La région Aquitaine soutient par ailleurs, pendant 3 ans, la création d’un poste à plein temps pour animer la SEML, ce qui permettra d’accélérer les études d’autres projets de production d’énergie (biomasse et méthanisation en particulier, ressources locales abondantes), mais également d’avancer sur les problématiques d’efficacité énergétique. Ce travail sera réalisé en priorité sur les bâtiments publics par souci d’exemplarité, mais d’autres projets existent pour aider à la rénovation énergétique des particuliers. Par exemple, il est envisagé de proposer aux habitants de mettre à disposition leur toiture pour l’installation de centrales PV par la SEML. En contrepartie, la SEML s’engage à rétrocéder l’intégralité des bénéfices générés par la production solaire au propriétaire, pour le financement de travaux de rénovation énergétique du logement.

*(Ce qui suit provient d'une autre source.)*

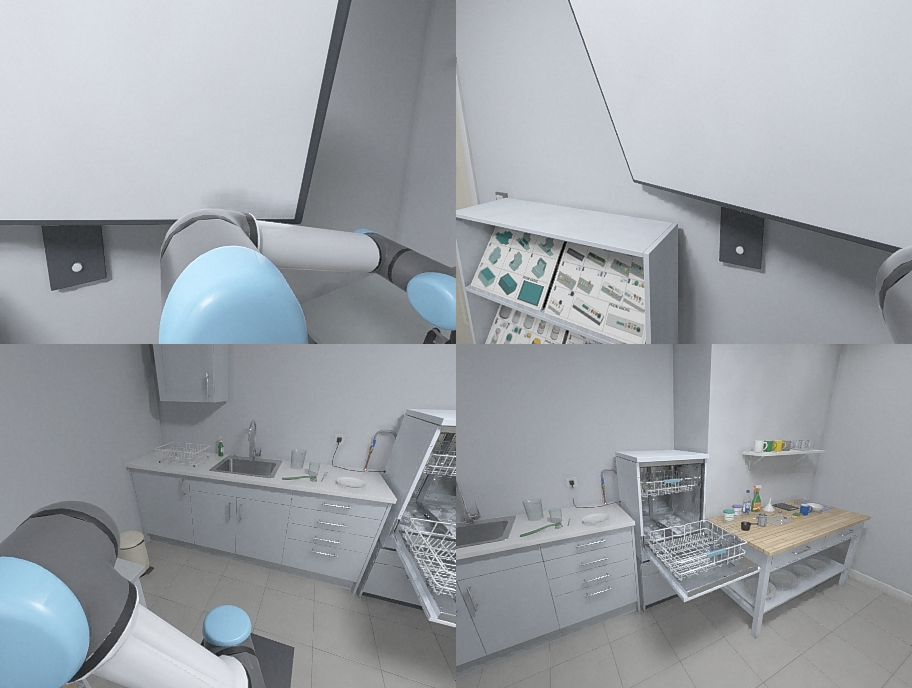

Une participation progressive des citoyens et des collectivités au capital de la SEML

Pour finir, il existe une synergie toute particulière entre la SEML et la société Valorem qui veut installer un parc d’éoliennes sur la commune d’Escource. Au moment de la création de la SEML, Valorem a pris, en plus de ses parts, les 25% prévus pour la coopérative citoyenne. Ces parts seront ensuite rétrocédées à la coopérative, une fois que celle- ci sera constituée. Valorem s’engage également à donner la possibilité à la SEML de racheter une partie des parts du parc éolien grâce aux taxes perçues. Ce montage financier innovant permettra à la CCHL de posséder une partie de l’outil de production sans investissement initial. La SEML s’engage en retour à affecter l’ensemble de ses revenus au financement d’actions pour la transition énergétique.